You can learn how to use the Street View feature by visiting Google's help page.

North Versailles native and sometime Almanac reader Jim Lokay had the story on KDKA-TV last night, but he covered it from Market Square in Picksberg.

Inexplicably, he didn't visit his alma mater, which is included in Google's Street View feature, as is a certain bowling alley in Pitcairn called "Lokay Lanes."

Yet big swaths of the Mon-Yough area aren't covered, and some of the omissions are puzzling.

One side of White Oak is done, but the opposite side isn't. Patches of North Huntingdon have been photographed, but parts of Monroeville weren't.

At first I thought they might have selected more populous census tracts and ignored smaller ones, but why do parts of Penn Township and not Elizabeth Township?

And there doesn't seem to be any demographic pattern --- meaning I don't see any race or income-based selectivity. Duquesne (no one's idea of a wealthy community), for example, is well-covered.

It looks to me as if the Google folks drew a rough circle around the Golden Triangle and covered most of the streets within that circle, then grabbed some of the busier secondary roads. I suspect the blank areas (like Braddock and Braddock Hills) will eventually be filled in.
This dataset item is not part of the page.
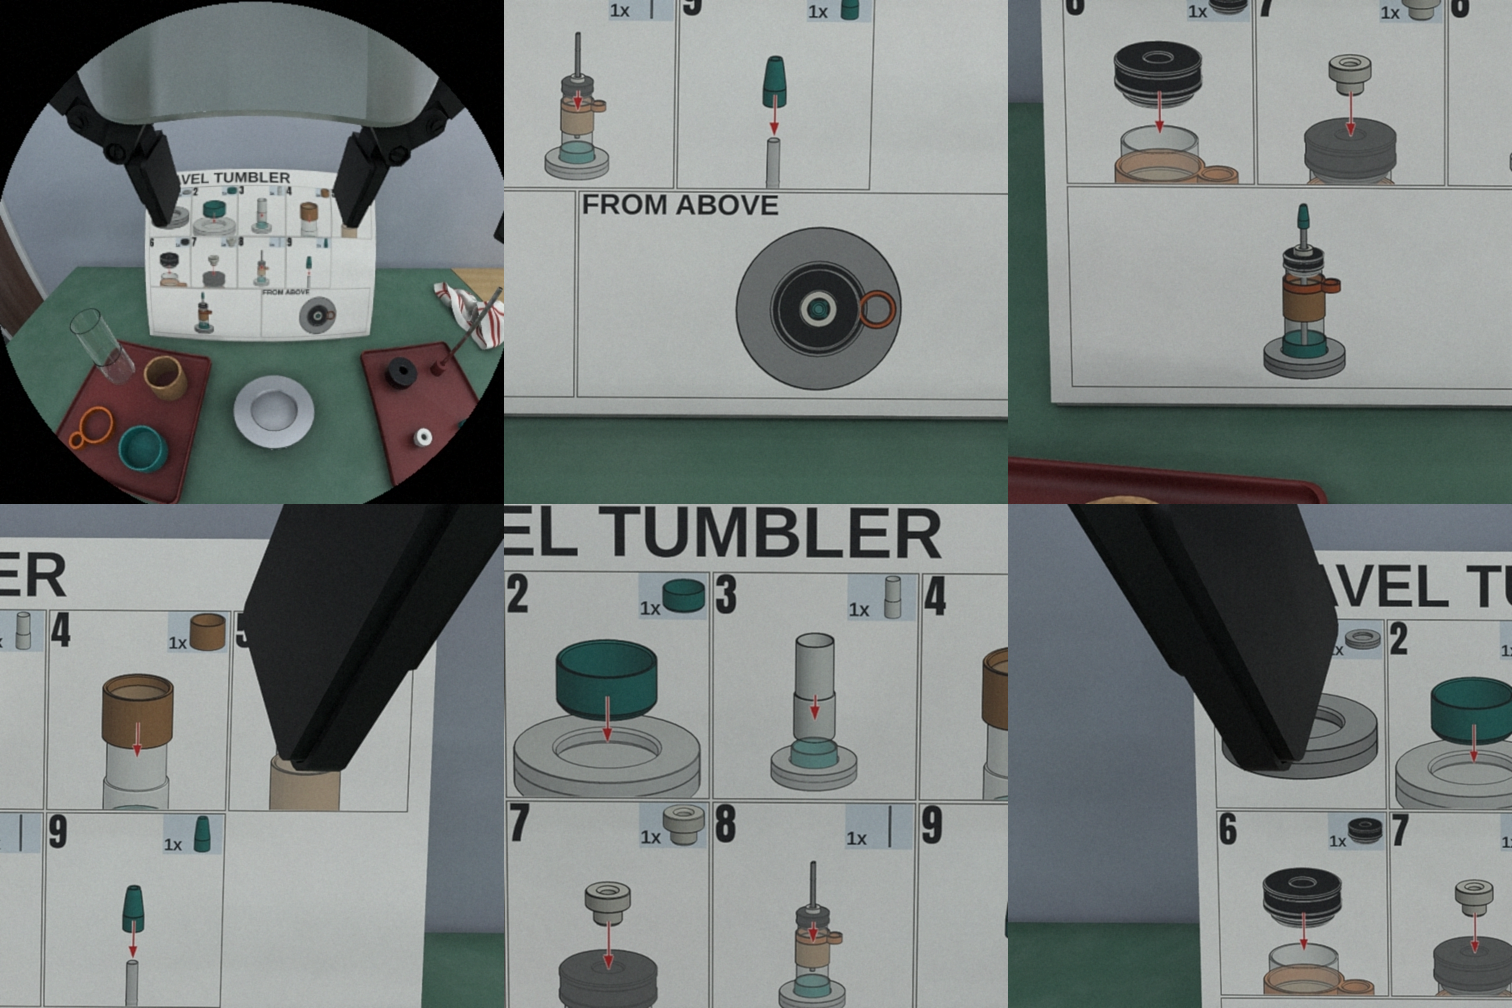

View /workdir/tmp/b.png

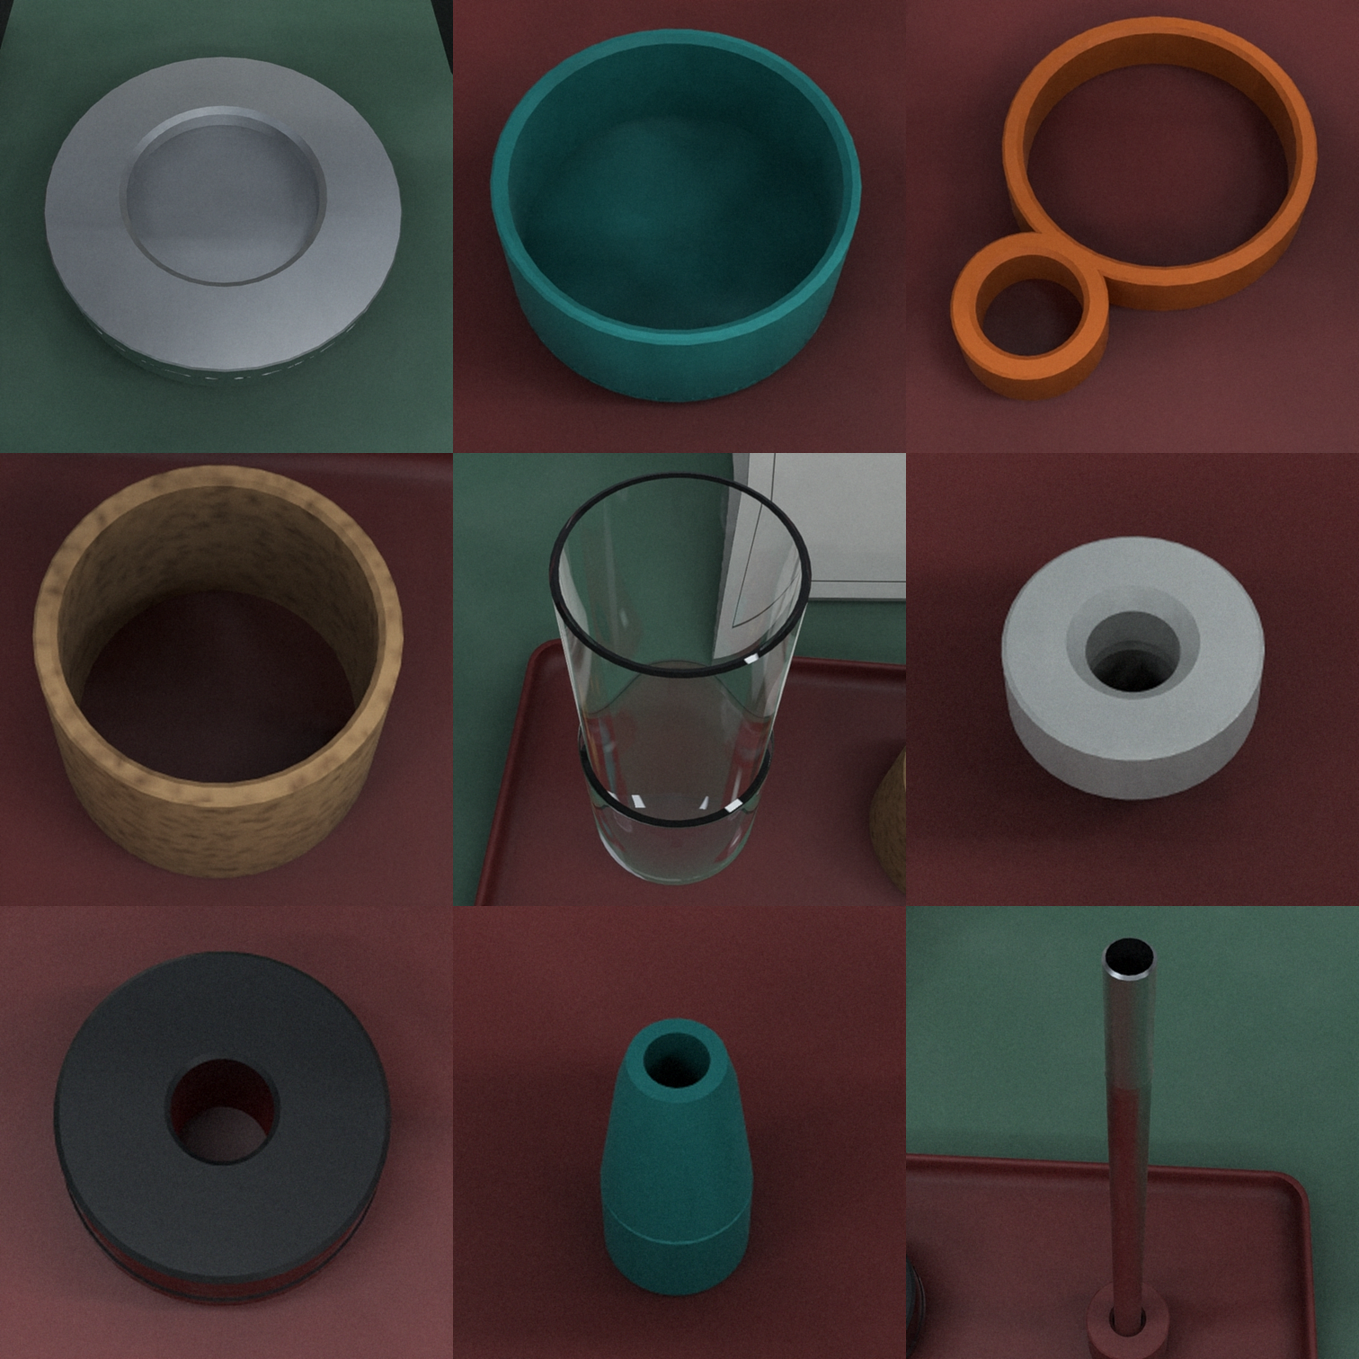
As best I can tell from various clues (the Street View image was taken after Eastland Mall was demolished, for instance, while Kennywood's parking lot is full) the photos were all taken this summer.

According to Elwin Green's story in yesterday's Post-Gazette, Google is sensitive to privacy concerns, and if someone wants their picture removed, they can ask Google to remove it, but according to Wired Magazine, it's not all that easy.

I had trouble finding Google's own help page on the topic, and when I did find the text, it turned out to be fairly terse.

(Green's employer is pictured on Street View, by the way, and so is the competing newspaper across the river. But the great, gray lady of Lysle Boulevard is only barely visible.)

But as Green points out, "Street View" is not real-time video, and the pictures are fairly blurry and indistinct. You'd have a hard time making out facial features or license plate numbers or other identifying information, and your rights to privacy on a public street are almost non-existent.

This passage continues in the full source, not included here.